“What’s in Scott is a deep respect for everyday people, a desire to not just agitate, but to educate the person he’s talking to about a different point of view,” Jones adds of his colleague. He also commended Jennings for continuing to show support for Israeli hostages being held by Hamas in Gaza by donning a yellow ribbon pin in every segment.
Axelrod, who Jennings says is his closest friend from his tenure at CNN thus far, praised the pundit for his ability to cut “issues in ways that are provocative and go viral,” adding that Jennings has “created these ‘own the libs,’ kind of freewheeling moments, particularly on some of these panels.”
“I don’t always love what he does on TV,” says Axelrod, “but [that’s] not the whole of how I judge him.”
Before making the MAGA case on CNN, Jennings had taken a more traditional path through Republican politics, working for the likes of George W. Bush, Mitt Romney, and Mitch McConnell. During the 2016 race, Jennings referred to Trump in a column as “authoritarian” and called out his “vulgar” and “crude” behavior in another, examples that were pointed out in a Washington Post profile of Jennings, which noted he “changed his tune after Trump took office.”
Jennings says Trump has altered the trajectory of the Republican Party by not adhering to “conservative orthodoxy” on the issues that have shaped the party’s platform. Sometimes on air, that manifests in a fierce defense of the president-elect. Jennings took it upon himself to back Trump’s controversial pick to lead the Department of Defense, former Fox News host Pete Hegseth. Jennings slammed the current Pentagon leadership, saying, “I’ve had just about enough of the so-called insiders running the defense department.”
“Yeah, he’s on TV, but so are the rest of us,” he pointed out, pushing back against his colleagues’ assertion that Hegseth lacks government experience.
There was chatter about Jennings himself joining the Trump administration. He was rumored to be on a short list of candidates to serve as the White House press secretary, a job that ultimately went to Karoline Leavitt. Jennings tells me he was not “actively seeking” a role in the administration and wasn’t behind any campaign suggesting his candidacy. “I have no plans to join the Trump administration right now,” he added.

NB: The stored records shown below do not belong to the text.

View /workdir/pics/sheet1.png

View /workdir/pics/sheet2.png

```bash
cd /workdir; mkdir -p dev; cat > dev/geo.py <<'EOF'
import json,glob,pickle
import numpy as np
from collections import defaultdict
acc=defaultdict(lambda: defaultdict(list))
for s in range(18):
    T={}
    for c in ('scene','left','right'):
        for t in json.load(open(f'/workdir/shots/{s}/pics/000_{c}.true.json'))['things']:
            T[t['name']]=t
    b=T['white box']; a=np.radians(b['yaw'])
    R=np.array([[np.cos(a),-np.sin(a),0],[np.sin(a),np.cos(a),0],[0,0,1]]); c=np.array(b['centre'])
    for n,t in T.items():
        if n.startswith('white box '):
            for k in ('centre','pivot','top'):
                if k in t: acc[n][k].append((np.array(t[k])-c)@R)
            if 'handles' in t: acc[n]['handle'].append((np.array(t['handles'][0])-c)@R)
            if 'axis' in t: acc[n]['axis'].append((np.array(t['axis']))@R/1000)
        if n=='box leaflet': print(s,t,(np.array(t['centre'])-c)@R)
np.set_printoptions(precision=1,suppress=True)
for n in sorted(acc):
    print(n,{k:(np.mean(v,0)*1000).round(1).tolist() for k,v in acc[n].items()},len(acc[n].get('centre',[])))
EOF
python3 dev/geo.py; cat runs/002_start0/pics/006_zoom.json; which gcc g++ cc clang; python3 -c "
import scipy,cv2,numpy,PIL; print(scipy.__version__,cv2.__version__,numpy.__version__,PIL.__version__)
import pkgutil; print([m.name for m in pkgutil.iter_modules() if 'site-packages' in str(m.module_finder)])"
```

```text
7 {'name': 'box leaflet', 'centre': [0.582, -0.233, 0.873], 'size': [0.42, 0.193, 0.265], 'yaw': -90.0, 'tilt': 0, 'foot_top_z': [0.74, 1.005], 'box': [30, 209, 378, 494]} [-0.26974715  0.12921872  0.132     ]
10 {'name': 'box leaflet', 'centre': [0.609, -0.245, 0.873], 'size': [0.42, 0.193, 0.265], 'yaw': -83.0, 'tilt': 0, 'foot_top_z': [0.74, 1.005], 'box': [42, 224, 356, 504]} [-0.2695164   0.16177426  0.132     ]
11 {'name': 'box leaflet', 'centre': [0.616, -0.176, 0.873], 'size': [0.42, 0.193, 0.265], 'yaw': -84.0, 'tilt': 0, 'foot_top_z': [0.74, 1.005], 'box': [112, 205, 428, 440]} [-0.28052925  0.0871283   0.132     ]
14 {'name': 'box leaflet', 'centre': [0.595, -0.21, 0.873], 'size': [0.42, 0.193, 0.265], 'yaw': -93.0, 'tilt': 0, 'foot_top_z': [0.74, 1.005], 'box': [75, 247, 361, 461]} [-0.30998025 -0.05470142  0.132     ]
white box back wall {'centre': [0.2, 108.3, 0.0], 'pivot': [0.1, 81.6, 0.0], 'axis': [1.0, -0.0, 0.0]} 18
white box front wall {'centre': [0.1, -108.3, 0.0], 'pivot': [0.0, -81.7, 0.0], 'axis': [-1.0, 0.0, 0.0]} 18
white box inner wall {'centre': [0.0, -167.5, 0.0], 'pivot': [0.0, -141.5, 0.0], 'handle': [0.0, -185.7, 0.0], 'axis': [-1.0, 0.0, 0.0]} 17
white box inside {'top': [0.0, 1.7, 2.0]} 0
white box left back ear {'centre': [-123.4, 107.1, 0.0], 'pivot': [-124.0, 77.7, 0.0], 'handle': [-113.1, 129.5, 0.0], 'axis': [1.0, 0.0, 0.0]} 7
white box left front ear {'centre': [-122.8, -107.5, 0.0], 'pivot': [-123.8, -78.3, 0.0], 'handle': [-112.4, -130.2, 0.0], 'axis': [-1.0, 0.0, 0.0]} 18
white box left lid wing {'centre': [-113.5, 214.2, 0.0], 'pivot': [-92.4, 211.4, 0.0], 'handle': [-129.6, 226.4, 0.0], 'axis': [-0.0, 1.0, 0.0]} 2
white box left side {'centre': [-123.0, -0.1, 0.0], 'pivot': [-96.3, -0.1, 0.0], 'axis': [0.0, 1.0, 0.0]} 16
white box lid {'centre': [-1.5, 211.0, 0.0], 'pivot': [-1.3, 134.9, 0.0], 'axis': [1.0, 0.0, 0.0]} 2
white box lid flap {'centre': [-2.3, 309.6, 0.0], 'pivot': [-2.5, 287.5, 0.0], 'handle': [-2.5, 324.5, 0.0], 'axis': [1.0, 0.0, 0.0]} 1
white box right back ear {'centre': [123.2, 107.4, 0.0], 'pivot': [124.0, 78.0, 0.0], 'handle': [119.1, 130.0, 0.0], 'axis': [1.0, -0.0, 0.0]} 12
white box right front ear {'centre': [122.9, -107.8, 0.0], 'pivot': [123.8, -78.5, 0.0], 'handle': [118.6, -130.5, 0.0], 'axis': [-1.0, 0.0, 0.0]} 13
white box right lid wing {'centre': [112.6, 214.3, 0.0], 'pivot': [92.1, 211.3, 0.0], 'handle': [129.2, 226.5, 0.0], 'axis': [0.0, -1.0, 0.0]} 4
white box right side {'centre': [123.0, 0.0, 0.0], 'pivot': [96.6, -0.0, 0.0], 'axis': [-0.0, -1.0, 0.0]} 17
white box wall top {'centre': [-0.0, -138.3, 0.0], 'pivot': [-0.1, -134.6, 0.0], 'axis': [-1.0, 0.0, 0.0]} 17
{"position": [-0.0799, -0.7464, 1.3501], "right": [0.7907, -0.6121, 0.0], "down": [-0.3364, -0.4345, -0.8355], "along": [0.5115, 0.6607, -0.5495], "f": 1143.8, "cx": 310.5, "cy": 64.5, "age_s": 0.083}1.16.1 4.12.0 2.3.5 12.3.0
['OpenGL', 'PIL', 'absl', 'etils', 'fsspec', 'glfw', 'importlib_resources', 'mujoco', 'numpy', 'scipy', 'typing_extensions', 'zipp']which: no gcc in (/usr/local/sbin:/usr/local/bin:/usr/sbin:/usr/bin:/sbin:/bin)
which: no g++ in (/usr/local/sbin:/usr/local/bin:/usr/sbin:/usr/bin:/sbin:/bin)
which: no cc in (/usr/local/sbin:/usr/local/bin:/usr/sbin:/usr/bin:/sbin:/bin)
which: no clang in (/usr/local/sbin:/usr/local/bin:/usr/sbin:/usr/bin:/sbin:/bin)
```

The press secretary gig would be one in which Jennings presumably couldn’t break with Trump—something he says he’s willing to do on CNN. “There have been times when he has done things, said things, that I didn’t agree with, and I’ve not been shy about saying that on the air,” he says. Following Trump’s appearance earlier this year at the National Association of Black Journalists conference, where Trump questioned Vice President Kamala Harris’s race, Jennings did not mince words, saying that Trump did “crap the bed” during the interview: “The only question is whether he’s going to roll around in it or change the sheets.” Axelrod also believes Jennings isn’t “blindly defending everything Trump does.”
“We have free speech in this country, and we have free debate, and we all have to collectively make decisions about how we’re going to govern ourselves,” says Jennings, stressing the need for debating issues in “an honest and open format.”
“I think CNN is doing that,” he says. “I think the LA Times could do that.”
“When Patrick told me what his vision was for the newspaper—report the news and have a balanced editorial page—I thought that’s exactly what media should be,” Jennings says, adding that he doesn’t understand “what’s so controversial about that.”
But Soon-Shiong’s shake-up at the Times has been “controversial,” as his Times itself described it this past weekend. Since the Harris endorsement imbroglio, the Times has seen a steady wave of opinion section departures, leaving only one of the original board members remaining; meanwhile, the Times reported, an estimated 20,000 subscribers dropped the paper. Oliver Darcy, who has been reporting on upheaval inside the Times, framed Soon-Shiong’s actions atop Monday’s “Status” newsletter as “Meddling for MAGA.”
The Times owner touched on the opinion resignations in our interview, saying that “it was clear that there were very strong feelings about this idea of having a balanced viewpoint.” Soon-Shiong says that he felt that the editorial board was “veering very progressive,” and in his mind “it was really not healthy just to have what I call an echo chamber of a single view and almost canceling, so to speak, the views of both sides.”
Soon-Shiong says he is working through a list of around 20 to 25 candidates “across the spectrum from left, center, to right,” who he is contacting personally with a potential opportunity to join the restructured editorial board. While he declined to share any names on the list, Soon-Shiong says it will likely be announced early 2025, once the board is full of new contributors. Jennings’s role, it should be noted, is not a staff position.
“I think what he wants to do is kind of visionary, truthfully,” Jennings tells me of Soon-Shiong’s plans. “The editorial board should not be an echo chamber. There should be views that represent all of America.”